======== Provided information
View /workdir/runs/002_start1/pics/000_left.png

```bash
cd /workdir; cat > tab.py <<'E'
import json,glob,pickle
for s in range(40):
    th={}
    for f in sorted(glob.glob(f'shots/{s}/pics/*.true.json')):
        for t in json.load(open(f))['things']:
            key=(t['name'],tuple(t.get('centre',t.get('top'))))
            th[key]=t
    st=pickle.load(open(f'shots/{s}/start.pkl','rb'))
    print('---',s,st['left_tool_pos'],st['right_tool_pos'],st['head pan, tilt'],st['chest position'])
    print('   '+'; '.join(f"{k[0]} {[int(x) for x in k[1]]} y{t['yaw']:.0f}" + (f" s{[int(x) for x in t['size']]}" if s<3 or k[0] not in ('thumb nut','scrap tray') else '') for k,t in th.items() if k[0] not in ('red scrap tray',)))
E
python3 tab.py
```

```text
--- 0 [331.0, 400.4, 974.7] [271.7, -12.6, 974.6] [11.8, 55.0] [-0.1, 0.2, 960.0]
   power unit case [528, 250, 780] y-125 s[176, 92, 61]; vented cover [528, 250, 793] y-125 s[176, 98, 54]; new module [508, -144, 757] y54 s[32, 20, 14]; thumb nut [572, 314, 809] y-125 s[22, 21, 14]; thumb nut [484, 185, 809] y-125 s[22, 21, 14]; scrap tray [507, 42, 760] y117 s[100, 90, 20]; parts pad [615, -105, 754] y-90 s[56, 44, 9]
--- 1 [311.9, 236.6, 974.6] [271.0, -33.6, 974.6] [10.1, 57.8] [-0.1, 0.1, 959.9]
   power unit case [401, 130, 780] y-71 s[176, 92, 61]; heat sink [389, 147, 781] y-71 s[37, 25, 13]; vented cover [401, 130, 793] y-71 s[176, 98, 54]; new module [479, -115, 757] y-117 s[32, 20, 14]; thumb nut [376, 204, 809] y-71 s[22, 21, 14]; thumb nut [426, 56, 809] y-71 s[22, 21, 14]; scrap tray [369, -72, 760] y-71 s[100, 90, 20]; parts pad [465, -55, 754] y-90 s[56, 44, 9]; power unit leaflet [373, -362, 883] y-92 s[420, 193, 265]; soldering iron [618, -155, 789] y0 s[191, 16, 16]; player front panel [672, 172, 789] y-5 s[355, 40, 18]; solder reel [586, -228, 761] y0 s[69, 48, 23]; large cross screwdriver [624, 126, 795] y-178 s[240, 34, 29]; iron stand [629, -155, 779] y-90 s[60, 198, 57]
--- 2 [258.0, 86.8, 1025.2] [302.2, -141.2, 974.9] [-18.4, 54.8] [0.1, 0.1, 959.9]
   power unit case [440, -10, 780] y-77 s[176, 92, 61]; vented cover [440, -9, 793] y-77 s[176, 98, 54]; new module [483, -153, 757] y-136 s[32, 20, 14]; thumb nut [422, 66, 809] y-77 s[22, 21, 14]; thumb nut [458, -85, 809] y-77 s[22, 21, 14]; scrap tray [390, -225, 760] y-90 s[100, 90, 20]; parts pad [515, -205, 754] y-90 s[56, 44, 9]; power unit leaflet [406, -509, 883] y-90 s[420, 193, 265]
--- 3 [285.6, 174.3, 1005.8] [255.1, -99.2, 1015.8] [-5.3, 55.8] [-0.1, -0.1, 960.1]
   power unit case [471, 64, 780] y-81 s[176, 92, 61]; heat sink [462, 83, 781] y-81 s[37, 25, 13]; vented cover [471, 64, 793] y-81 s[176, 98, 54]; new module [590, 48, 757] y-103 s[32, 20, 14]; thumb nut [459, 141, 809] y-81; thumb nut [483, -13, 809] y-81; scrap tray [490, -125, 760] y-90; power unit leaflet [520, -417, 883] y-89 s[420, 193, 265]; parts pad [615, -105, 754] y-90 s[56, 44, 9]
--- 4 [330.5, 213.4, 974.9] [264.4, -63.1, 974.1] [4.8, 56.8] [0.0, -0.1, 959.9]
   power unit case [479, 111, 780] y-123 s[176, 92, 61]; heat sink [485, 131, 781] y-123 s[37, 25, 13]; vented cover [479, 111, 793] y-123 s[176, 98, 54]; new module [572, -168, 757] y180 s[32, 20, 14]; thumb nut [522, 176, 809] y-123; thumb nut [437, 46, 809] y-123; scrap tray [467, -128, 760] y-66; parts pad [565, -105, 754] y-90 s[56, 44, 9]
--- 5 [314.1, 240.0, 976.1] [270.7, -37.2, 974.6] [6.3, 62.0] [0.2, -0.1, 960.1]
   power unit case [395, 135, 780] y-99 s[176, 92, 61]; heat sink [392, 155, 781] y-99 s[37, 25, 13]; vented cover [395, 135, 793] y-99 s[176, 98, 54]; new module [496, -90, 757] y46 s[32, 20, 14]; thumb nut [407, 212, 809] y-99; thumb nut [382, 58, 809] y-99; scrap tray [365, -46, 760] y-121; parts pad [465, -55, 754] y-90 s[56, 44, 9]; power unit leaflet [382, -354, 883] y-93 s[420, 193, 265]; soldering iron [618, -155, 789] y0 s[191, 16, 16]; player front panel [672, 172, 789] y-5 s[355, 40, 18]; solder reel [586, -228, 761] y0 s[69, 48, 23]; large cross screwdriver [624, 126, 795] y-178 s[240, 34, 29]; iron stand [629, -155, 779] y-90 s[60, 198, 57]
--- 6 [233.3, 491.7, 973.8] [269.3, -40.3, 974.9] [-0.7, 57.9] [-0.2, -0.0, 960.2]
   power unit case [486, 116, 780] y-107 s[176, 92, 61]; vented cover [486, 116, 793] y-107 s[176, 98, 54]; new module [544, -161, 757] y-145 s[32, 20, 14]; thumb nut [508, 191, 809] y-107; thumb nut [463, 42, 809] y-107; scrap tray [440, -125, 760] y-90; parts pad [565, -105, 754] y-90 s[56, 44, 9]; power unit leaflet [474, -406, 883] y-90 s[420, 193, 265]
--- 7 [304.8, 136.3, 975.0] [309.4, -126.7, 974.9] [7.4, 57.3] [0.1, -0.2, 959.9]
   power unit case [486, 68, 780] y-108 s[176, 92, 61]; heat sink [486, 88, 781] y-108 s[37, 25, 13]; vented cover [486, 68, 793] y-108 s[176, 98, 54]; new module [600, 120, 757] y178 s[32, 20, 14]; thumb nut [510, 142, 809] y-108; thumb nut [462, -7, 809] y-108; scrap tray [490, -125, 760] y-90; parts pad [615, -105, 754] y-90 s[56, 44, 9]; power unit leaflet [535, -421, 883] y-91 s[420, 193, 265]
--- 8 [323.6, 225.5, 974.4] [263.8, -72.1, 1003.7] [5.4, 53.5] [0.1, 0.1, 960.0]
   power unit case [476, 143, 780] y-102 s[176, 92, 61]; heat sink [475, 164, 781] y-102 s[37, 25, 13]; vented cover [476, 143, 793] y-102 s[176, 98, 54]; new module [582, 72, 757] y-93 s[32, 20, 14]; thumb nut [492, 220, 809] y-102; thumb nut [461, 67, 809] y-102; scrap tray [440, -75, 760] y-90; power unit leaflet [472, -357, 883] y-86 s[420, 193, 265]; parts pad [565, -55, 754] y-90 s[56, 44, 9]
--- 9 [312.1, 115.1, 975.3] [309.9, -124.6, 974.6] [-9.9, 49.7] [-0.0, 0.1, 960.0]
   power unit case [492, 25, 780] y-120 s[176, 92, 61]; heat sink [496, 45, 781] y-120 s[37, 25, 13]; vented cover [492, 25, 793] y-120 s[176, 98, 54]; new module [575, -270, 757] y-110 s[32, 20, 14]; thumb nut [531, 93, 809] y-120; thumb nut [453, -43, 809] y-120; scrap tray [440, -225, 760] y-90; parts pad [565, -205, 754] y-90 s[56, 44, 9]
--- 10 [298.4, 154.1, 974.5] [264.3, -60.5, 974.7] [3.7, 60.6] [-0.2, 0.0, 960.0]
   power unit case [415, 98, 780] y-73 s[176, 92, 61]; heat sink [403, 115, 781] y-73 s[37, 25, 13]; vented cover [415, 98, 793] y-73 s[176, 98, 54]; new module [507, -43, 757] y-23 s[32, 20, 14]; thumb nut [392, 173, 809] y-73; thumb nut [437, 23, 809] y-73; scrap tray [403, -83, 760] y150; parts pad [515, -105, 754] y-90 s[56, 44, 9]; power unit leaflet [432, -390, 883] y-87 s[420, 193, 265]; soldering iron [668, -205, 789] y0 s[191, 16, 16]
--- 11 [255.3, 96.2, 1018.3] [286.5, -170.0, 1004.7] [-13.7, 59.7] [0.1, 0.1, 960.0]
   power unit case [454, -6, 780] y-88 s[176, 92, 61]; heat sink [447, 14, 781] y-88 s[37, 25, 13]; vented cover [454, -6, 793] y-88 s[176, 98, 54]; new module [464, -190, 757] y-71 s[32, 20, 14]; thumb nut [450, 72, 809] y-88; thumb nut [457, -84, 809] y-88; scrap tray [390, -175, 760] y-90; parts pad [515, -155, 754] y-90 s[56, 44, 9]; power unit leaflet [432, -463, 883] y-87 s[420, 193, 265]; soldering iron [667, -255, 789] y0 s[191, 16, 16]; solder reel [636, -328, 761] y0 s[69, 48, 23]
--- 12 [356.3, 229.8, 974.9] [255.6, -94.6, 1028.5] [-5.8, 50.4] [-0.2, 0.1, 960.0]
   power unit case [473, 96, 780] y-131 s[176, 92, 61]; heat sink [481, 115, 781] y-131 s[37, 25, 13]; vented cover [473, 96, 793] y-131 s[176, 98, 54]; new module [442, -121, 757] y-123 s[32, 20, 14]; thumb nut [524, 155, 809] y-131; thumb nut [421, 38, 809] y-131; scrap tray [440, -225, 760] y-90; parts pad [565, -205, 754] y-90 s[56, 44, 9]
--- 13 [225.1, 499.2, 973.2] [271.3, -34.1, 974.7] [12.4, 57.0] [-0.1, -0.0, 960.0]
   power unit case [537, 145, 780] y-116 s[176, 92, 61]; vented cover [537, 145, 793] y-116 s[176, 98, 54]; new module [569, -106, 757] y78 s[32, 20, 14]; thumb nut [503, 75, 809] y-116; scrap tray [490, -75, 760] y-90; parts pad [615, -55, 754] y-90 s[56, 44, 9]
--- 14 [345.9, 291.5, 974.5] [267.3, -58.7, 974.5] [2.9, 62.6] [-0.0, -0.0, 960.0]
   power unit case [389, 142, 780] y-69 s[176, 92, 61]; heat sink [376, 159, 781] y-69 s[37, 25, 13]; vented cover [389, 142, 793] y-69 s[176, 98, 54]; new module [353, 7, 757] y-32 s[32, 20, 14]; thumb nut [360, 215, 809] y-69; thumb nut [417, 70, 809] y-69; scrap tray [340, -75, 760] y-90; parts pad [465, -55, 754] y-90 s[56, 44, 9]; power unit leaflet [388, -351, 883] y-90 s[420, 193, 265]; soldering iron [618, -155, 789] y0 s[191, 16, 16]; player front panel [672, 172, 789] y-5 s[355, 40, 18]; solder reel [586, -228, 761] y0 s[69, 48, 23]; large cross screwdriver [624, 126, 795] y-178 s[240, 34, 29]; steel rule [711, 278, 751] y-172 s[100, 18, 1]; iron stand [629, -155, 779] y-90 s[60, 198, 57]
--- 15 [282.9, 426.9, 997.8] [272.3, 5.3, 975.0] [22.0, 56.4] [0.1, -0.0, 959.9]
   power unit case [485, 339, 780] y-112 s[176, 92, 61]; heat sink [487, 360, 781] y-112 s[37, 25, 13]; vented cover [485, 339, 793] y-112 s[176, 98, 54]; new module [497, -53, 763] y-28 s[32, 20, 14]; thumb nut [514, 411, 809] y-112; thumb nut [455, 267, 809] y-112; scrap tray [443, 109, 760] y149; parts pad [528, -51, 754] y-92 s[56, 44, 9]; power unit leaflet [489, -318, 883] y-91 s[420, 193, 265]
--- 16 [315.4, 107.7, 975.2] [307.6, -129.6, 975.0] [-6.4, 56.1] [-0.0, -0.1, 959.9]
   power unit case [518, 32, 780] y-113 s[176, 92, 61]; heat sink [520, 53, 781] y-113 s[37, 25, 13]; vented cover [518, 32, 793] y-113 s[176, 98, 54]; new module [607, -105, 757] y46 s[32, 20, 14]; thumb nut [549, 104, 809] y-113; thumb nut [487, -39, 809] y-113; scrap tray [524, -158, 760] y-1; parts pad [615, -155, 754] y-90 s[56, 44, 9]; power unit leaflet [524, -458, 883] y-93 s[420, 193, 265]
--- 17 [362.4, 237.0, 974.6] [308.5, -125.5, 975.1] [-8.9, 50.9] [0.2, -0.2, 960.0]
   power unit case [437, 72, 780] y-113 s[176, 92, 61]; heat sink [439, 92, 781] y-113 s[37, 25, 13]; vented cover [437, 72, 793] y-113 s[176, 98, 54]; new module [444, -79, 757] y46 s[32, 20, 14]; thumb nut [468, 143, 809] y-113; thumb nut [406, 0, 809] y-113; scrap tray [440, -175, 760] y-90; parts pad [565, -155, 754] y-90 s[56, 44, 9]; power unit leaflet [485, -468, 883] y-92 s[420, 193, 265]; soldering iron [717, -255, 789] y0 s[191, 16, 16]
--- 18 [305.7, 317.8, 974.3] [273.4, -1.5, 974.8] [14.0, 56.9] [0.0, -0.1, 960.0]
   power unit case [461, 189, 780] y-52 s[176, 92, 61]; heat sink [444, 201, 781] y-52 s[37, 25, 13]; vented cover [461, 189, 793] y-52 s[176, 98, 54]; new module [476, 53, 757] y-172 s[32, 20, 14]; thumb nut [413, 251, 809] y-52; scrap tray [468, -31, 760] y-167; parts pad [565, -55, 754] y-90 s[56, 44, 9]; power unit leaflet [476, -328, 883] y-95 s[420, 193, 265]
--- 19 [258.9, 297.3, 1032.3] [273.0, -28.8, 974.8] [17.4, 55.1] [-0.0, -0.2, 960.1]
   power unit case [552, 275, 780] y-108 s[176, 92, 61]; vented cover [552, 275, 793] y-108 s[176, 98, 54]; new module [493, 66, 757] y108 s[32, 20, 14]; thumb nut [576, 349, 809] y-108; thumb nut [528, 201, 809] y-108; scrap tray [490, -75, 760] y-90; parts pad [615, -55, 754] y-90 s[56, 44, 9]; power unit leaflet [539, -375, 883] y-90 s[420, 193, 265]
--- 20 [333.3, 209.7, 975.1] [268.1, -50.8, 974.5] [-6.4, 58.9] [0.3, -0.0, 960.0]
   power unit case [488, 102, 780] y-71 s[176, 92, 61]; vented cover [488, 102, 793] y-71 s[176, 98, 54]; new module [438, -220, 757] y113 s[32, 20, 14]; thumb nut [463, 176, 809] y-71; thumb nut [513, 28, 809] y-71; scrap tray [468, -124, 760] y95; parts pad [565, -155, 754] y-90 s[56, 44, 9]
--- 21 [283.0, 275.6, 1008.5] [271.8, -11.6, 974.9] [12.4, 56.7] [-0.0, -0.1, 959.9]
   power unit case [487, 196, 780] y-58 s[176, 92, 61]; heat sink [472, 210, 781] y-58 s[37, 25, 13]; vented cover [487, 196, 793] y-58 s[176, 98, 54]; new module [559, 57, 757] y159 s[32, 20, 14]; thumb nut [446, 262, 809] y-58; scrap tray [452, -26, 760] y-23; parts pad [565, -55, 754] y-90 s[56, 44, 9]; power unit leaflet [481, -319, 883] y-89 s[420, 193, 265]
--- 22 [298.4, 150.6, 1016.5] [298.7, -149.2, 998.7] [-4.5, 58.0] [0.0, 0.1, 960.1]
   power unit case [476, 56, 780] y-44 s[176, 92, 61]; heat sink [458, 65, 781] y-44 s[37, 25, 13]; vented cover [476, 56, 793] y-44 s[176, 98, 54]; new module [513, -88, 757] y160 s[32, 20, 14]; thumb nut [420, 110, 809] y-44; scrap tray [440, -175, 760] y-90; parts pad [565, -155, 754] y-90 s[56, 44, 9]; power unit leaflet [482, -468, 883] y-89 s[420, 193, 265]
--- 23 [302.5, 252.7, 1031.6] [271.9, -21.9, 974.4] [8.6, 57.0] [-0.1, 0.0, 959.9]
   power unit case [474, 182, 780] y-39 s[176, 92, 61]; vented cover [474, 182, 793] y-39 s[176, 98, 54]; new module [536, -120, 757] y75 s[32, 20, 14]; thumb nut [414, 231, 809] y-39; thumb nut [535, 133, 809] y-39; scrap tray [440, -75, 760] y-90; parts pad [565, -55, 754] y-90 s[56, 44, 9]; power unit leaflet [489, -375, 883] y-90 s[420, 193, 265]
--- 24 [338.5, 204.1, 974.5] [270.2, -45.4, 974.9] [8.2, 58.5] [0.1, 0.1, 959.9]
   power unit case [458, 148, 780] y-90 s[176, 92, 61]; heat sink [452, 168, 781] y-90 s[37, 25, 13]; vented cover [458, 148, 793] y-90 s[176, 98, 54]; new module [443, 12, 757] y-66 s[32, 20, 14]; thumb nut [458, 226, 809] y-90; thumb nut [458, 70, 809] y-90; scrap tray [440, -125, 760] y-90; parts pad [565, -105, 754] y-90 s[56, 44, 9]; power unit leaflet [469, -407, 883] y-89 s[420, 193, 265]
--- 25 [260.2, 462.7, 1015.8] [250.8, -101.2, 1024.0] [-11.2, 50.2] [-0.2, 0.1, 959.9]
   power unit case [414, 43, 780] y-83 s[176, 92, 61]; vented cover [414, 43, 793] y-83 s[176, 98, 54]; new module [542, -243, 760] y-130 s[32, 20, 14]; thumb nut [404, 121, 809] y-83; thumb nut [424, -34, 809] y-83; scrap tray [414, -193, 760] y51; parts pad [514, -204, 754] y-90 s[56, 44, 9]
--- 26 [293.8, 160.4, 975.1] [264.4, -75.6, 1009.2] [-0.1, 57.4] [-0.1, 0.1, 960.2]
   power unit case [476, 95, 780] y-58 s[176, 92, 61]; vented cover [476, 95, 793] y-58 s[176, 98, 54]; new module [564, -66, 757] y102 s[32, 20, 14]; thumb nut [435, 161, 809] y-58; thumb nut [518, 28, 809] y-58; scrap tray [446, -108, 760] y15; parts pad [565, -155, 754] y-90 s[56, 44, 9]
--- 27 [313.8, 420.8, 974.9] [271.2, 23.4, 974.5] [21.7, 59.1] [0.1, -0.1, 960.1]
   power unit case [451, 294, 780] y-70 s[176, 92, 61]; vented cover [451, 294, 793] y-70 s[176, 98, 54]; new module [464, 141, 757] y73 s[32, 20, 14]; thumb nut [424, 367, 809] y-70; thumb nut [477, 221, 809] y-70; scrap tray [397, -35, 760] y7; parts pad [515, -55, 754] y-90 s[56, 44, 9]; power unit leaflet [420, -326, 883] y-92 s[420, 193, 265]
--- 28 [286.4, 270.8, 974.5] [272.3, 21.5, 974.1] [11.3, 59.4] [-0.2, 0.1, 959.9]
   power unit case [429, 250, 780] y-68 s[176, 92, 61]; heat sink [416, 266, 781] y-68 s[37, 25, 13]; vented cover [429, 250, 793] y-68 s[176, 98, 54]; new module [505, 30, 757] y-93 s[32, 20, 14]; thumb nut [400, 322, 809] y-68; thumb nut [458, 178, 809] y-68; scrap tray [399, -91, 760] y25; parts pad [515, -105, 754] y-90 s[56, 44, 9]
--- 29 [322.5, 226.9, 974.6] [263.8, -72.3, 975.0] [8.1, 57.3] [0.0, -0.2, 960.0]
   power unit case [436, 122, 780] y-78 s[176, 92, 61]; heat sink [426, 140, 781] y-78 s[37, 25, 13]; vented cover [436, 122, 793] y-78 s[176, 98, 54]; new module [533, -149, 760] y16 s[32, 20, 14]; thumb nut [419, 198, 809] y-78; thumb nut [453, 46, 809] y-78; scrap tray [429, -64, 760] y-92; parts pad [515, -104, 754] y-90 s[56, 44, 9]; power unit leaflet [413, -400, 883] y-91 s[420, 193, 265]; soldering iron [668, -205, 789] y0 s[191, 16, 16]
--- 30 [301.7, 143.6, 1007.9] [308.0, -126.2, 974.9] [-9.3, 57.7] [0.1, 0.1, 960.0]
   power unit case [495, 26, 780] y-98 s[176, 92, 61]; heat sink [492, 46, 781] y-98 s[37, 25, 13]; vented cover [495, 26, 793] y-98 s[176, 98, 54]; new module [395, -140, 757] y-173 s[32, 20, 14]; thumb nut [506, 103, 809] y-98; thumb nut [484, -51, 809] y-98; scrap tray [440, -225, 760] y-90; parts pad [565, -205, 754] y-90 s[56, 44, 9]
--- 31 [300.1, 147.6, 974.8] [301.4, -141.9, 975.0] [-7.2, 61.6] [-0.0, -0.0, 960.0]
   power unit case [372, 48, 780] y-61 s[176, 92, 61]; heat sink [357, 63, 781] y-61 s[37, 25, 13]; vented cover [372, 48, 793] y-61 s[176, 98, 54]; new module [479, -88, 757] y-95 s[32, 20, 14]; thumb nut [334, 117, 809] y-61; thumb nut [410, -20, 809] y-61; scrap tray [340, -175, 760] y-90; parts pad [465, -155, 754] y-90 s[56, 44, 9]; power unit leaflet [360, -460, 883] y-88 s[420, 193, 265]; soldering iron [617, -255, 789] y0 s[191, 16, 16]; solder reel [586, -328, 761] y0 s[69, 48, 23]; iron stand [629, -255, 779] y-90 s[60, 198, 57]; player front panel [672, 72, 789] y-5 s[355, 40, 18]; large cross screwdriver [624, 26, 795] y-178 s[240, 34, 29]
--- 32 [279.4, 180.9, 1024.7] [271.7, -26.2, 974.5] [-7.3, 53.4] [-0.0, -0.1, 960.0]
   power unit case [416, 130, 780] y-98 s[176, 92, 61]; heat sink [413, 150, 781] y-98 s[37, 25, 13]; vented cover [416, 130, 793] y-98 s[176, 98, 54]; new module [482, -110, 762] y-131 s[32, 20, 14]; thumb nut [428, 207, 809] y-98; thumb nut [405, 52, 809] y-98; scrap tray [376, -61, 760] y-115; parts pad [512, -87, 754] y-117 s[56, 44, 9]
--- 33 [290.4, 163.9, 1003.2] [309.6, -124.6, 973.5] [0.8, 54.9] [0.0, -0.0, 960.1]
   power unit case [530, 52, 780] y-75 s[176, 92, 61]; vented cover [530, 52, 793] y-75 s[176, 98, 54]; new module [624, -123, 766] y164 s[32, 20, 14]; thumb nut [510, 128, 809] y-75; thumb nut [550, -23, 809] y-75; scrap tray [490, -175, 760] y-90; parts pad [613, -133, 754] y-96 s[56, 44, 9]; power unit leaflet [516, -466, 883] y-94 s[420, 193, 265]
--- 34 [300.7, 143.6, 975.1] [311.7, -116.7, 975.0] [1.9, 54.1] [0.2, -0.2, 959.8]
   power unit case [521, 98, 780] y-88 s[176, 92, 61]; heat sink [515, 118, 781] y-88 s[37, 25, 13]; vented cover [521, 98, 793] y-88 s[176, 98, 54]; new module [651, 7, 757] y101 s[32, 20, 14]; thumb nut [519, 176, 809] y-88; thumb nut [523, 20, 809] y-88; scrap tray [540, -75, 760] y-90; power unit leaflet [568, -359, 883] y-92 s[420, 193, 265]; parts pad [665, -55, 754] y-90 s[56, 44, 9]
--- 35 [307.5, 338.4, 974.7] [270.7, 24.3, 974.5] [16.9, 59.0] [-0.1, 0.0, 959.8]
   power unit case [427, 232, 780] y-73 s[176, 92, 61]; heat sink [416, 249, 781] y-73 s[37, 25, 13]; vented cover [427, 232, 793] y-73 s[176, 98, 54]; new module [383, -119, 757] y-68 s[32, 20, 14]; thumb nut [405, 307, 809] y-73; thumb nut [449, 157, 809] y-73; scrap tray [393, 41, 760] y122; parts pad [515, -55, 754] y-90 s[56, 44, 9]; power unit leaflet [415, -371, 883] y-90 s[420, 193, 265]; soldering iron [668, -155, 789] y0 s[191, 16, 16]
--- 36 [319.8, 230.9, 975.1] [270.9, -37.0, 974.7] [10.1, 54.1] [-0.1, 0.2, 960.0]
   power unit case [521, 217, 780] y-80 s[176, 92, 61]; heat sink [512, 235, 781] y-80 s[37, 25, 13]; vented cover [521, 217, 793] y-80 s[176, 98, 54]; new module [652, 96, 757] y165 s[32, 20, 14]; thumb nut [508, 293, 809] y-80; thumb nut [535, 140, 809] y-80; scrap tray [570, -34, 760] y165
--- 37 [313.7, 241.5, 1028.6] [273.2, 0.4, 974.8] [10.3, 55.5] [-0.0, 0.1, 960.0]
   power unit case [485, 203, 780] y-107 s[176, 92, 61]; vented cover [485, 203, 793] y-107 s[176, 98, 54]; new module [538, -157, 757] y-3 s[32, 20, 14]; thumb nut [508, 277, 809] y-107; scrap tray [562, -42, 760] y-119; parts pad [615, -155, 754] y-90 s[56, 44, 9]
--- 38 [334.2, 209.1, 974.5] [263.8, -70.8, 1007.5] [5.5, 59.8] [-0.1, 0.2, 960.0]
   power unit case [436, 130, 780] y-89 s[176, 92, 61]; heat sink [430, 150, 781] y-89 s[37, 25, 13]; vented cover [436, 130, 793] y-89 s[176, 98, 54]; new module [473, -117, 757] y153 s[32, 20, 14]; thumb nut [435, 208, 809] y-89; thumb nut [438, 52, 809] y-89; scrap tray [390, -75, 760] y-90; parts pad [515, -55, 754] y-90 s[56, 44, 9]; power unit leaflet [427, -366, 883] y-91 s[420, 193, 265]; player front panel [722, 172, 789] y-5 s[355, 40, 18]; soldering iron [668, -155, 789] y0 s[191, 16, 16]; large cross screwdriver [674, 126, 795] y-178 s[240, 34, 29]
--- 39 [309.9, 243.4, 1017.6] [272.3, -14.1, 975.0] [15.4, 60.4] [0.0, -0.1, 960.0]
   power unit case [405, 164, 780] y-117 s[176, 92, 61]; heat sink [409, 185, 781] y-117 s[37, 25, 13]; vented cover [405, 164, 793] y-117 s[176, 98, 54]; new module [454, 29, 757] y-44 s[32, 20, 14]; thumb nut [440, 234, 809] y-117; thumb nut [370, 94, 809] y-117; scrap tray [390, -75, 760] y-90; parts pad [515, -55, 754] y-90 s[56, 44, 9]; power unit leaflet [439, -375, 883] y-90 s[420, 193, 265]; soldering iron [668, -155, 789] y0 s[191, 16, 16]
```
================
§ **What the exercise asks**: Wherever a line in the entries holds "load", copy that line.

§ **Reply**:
        for t in json.load(open(f))['things']:
    st=pickle.load(open(f'shots/{s}/start.pkl','rb'))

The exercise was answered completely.